The start of the Great War buried the news of Scott’s passing, even in the few circles where his passing would have been news. At his funeral, Lottie remembered her promise to her dying husband, but how would it have looked to have a song as gay as “Maple Leaf Rag” played on a burial day? Lottie would regret her decision the rest of her life, but on the day Scott was put to rest in his pauper’s burial plot, no one so much as hummed her husband’s most beloved song.
Lord knew she’d done right by the man in every other way.
Lottie Joplin hadn’t been able to understand her husband’s last words to her, so she had comforted herself by imagining tenderness in Scotty’s weak murmurings. She had known his heart had private spaces the minute he told her he was a widower, but she liked to think his dying words might have been Lottie Joplin, you’re the only woman I ever truly loved.
Or something gentle like that. Just not angry, for once. Not afraid.
Lottie was no child of God, truth be known—being in the sin trade, she’d had to let go of Jesus to make ends meet—but she prayed her dear husband’s last words were happy. Scott never got what he deserved, not a single day of his life. Lord, give him peace at last, she had thought, imagining calm surrender in the mangled whisper Scott had breathed into her face.
Scott’s last words to Lottie weren’t peaceful, calm or loving, and they would have surprised her if she had understood him—because his last words were an admonition.
Find the kerosene, Lottie. Burn that piano to Hell.
II.
1991
Phoenix Smalls was ten years old the day she nearly died.
Years later, distant relatives and forgotten schoolteachers would claim they’d always seen a special spark in Phoenix, That Certain Something proclaiming she was going to make a deep groove in this world somehow. For the most part, these were lies. Until she nearly died, Phoenix Smalls had never done a single remarkable thing.

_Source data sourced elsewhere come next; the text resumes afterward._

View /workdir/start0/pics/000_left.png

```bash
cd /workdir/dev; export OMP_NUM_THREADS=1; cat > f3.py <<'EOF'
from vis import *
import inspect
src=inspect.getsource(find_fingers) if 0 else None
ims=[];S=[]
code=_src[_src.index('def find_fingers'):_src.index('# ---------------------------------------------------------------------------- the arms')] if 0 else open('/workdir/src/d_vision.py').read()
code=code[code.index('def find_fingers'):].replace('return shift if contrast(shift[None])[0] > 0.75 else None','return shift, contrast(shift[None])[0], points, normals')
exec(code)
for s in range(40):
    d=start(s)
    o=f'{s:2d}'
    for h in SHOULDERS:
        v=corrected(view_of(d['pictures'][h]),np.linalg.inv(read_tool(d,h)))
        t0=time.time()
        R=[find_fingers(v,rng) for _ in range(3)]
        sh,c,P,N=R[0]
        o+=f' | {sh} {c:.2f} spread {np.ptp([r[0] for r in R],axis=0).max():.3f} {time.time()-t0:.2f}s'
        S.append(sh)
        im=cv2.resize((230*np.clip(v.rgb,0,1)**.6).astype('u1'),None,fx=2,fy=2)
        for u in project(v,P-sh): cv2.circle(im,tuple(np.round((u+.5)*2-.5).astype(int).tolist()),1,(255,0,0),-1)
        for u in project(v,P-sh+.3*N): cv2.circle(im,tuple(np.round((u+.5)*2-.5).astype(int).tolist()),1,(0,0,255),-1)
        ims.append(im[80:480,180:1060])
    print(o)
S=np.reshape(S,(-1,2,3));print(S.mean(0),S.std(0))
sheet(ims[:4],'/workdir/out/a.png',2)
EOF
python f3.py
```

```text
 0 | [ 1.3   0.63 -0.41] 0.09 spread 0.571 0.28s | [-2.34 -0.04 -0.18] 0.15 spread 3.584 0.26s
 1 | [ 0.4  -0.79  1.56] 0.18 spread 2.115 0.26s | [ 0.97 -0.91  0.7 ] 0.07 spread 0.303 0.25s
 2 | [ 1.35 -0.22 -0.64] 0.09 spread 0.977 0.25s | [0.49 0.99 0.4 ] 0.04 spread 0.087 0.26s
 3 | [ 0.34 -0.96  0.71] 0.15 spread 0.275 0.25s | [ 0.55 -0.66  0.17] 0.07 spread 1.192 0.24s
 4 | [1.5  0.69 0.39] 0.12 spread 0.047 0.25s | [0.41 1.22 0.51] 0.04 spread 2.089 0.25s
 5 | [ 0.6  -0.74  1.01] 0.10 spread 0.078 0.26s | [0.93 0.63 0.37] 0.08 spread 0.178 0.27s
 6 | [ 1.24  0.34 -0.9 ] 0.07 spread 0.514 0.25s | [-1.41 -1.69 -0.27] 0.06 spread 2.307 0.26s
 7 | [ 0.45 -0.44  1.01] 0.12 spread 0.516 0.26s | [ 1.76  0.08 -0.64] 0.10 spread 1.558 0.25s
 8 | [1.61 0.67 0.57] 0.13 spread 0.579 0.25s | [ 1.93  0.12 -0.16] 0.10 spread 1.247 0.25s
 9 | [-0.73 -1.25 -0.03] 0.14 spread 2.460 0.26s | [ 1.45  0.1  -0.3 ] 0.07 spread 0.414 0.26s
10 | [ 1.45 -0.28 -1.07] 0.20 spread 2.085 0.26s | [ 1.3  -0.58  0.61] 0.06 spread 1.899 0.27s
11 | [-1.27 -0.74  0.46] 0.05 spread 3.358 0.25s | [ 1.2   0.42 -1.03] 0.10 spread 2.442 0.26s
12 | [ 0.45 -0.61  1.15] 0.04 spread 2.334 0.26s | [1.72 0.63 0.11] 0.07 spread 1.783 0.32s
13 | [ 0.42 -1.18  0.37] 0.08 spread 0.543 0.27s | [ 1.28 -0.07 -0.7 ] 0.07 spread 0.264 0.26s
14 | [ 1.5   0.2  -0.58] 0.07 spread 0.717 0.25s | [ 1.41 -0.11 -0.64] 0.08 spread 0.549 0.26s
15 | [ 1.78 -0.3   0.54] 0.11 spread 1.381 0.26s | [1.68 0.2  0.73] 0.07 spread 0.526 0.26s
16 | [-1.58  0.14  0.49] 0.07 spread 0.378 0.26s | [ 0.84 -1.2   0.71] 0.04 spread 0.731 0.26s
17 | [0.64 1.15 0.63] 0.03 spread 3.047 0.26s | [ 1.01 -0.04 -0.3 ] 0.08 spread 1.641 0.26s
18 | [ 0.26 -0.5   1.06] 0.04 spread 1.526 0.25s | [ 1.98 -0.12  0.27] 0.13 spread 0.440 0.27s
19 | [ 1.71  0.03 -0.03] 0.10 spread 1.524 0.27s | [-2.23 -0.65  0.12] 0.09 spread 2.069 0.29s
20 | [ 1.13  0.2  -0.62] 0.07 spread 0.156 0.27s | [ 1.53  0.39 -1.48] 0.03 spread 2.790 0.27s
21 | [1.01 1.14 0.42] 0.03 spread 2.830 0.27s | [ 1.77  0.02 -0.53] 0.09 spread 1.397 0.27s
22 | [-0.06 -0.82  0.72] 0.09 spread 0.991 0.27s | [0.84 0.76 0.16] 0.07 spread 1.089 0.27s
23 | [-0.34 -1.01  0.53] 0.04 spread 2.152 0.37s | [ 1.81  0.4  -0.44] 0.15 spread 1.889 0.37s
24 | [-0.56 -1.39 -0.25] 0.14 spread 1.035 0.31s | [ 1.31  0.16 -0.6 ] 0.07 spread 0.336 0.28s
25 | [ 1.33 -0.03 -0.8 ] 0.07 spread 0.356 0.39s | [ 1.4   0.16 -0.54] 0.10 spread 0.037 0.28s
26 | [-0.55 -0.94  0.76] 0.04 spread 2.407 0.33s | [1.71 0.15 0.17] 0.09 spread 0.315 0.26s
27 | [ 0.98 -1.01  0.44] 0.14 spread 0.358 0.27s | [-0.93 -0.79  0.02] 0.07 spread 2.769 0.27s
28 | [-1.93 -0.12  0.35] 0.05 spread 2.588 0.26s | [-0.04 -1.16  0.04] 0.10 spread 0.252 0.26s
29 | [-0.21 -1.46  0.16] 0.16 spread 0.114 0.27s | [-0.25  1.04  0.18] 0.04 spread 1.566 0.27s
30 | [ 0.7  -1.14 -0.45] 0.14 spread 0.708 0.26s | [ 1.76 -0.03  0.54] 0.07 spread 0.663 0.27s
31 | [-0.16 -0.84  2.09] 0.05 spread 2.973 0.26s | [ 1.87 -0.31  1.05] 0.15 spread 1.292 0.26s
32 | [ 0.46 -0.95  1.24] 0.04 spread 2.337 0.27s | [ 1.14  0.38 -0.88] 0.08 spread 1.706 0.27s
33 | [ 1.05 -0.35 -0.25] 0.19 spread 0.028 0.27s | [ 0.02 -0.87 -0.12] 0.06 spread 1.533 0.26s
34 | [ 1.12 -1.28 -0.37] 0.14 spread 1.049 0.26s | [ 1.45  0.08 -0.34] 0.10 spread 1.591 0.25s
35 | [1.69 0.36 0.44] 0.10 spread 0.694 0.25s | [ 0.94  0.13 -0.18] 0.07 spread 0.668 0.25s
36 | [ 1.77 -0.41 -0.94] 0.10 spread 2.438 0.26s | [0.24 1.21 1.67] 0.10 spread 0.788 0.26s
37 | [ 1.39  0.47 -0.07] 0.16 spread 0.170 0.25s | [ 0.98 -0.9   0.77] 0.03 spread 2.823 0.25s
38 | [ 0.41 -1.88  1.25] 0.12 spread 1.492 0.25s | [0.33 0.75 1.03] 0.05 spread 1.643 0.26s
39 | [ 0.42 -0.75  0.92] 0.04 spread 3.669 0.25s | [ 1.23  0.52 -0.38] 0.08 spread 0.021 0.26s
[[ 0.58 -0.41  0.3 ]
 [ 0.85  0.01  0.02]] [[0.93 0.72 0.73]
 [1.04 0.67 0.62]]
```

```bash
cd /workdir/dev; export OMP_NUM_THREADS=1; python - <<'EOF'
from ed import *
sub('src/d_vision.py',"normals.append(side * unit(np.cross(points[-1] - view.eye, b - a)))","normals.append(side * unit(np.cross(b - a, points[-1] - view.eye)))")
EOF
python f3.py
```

Phoenix got good grades, but her schooling hadn’t caught afire. She’d always liked to sing, but she had what her chorus teacher called a Fourth-Place voice, never likely to place in the top three. Phoenix studied violin, but with only enough diligence to keep her lessons from sounding like catfights. She’d been playing the piano her grandparents bought her since she was six, and she’d made it a good way through the Robert Whitford course, but her recitals weren’t inspired or impressive.
Phoenix’s father thought she could do better. He turned practicing the piano into a military exercise, with a timer. First twenty minutes, scale drills. Second twenty minutes, practice a required classical piece from her study book. Only in the third twenty minutes did she have free time to play what she liked from the sheet music in her E-Z Hits of the ’80s book (that had Madonna and Whitney Houston songs in it). Under her father’s arrangement, Phoenix hated practicing the piano more than she hated anything else in life. Phoenix had called her father Sarge by the time she was eight, and the nickname stuck. Sarge could take the fun out of anything.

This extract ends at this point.